# Intermediate values of $p$-norms

Let $x,y \in [0,1]^n$ be $n$ dimensional vectors with elements in the continuous set $[0,1]$.

Suppose we have the following conditions:

1) $\Vert x\Vert_1 = \Vert y \Vert_1=1$ ,

2) $\Vert x\Vert_2 \geq \Vert y \Vert_2$ ,

3) $\Vert x\Vert_\infty \geq \Vert y \Vert_\infty$,

where $\Vert x\Vert_\alpha := \left( \sum x_i^\alpha\right)^{1/\alpha}.$

Can we deduce the following: $\Vert x\Vert_\alpha \geq \Vert y \Vert_\alpha$ for all $\alpha>1$?

• Note, we can prove this for $n=2$ by noting that $x$ majorizes $y$ and that the $p$-norm is schur convex. – David Simmons Jan 2 '17 at 16:26

To see that this is a bit too optimistic, imagine two vectors $x$ and $y$ that have the same 1-norm, same 2-norm, and same $\infty$-norm. If your conjecture were true, than they would have the same $\alpha$-norm for every $\alpha$, which is impossible without them being the same. For a concrete example, take

$$x=(10,2,2,0),\qquad y=(10,1,(3+\sqrt{5})/2, (3-\sqrt{5})/2)$$ which satisfy

• $\|x\|_1=\|y\|_1 = 14$,
• $\|x\|_2=\|y\|_2 = \sqrt{108}$,
• $\|x\|_\infty=\|y\|_\infty = 10$

These will have different $3$-norms, for example ($1016^{1/3}$ and $1019^{1/3}$, to be specific). They can be normalized to have 1-norm equal to $1$, just divide by 14 if desired.

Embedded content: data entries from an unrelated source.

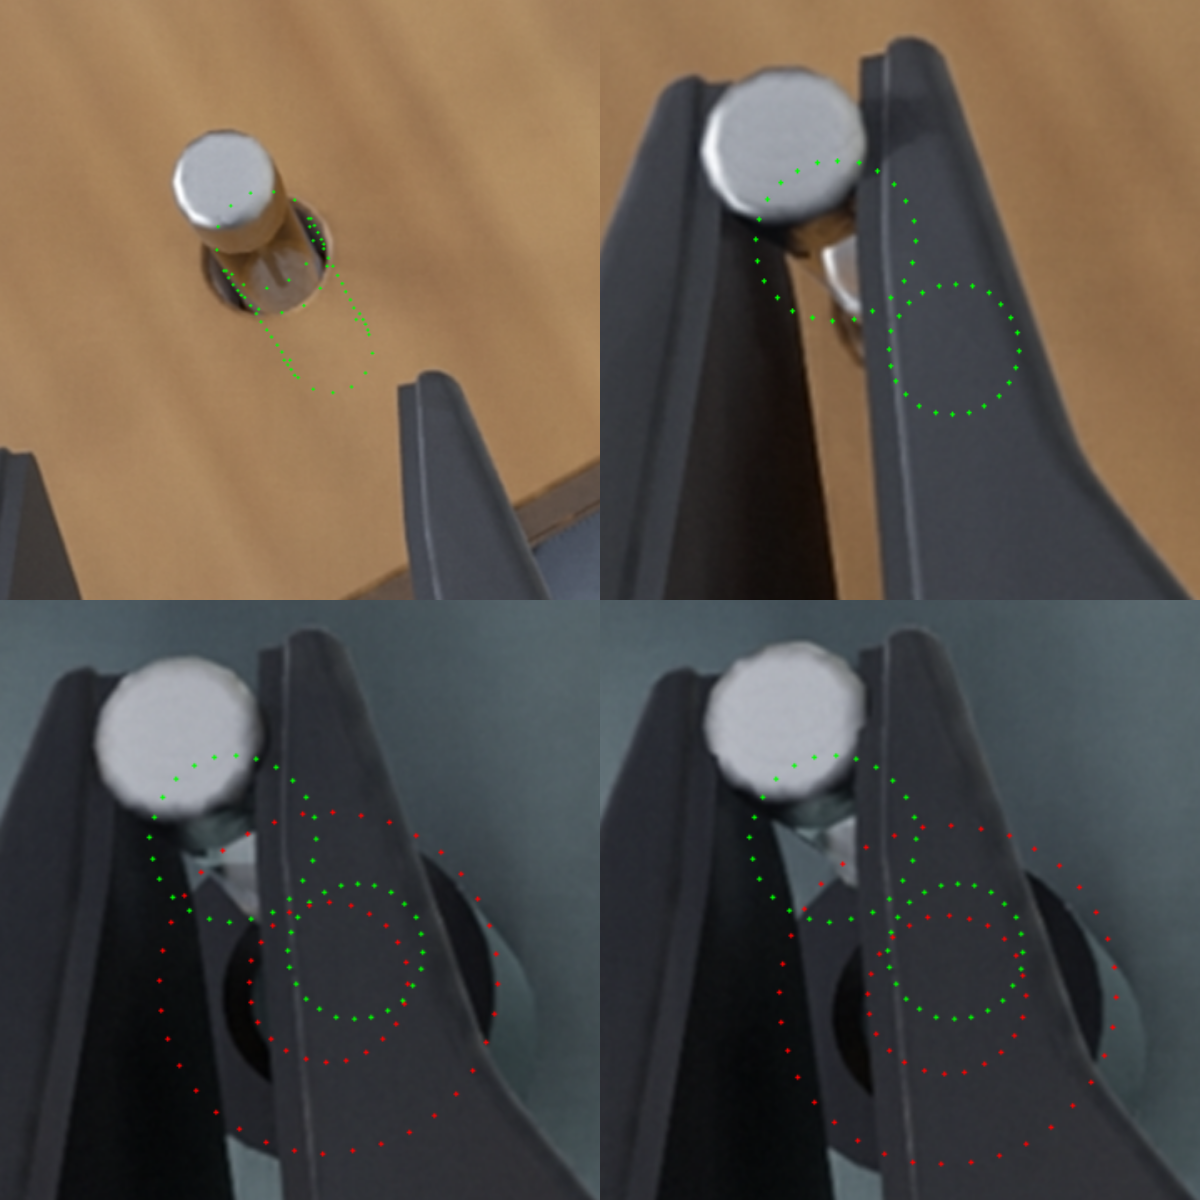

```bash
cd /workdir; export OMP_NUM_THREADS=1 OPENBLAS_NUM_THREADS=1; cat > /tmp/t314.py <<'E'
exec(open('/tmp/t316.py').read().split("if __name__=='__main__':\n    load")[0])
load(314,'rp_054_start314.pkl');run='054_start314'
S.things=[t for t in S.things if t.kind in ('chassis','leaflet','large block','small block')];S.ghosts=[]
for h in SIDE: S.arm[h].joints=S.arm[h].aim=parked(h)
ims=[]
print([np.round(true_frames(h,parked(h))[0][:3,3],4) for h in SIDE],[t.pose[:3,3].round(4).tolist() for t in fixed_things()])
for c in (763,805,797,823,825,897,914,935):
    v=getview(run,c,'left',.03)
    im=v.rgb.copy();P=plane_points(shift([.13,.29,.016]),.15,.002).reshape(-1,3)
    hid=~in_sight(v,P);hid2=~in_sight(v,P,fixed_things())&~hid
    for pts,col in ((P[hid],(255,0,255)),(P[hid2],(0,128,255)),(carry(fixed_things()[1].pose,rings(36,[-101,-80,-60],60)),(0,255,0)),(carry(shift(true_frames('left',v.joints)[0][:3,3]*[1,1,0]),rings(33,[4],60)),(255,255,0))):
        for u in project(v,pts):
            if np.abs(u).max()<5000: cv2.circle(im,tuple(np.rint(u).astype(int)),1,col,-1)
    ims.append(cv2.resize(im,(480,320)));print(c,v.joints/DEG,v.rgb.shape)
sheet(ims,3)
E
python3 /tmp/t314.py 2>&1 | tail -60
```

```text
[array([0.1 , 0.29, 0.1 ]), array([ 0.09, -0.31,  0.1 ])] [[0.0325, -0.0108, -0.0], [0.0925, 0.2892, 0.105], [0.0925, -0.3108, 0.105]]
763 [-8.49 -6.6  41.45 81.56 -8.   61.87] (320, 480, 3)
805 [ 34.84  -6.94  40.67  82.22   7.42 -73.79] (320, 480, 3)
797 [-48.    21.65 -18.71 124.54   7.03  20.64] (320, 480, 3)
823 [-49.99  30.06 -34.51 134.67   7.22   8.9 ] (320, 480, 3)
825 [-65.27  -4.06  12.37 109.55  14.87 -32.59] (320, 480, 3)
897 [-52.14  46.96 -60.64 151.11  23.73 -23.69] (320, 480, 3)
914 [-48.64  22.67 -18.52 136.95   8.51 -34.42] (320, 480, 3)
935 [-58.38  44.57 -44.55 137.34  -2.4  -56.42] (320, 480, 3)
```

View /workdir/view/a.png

• Why would my conjecture imply that they have the same $\alpha$-norm for all $\alpha$? – David Simmons Jan 2 '17 at 20:18
• Because if the assumptions hold with equality, then one can interchange $x$ and $y$. – user357151 Jan 2 '17 at 20:28

No.

A counter example is:

$$x = \left[0.354019 \quad 0.162424 \quad 0.302226 \quad 0.145733 \quad 0.035598\right]$$ $$y = \left[0.137069\quad 0.065747\quad 0.327494 \quad 0.346246\quad 0.123444\right]$$ $$p = 8 .$$

I wrote the following Matlab script to prepare vectors in the required form. I then loop over different values of $p$ at the end to check if I can find vectors that do not conform to $\Vert x \Vert_p \geq \Vert y \Vert_p$.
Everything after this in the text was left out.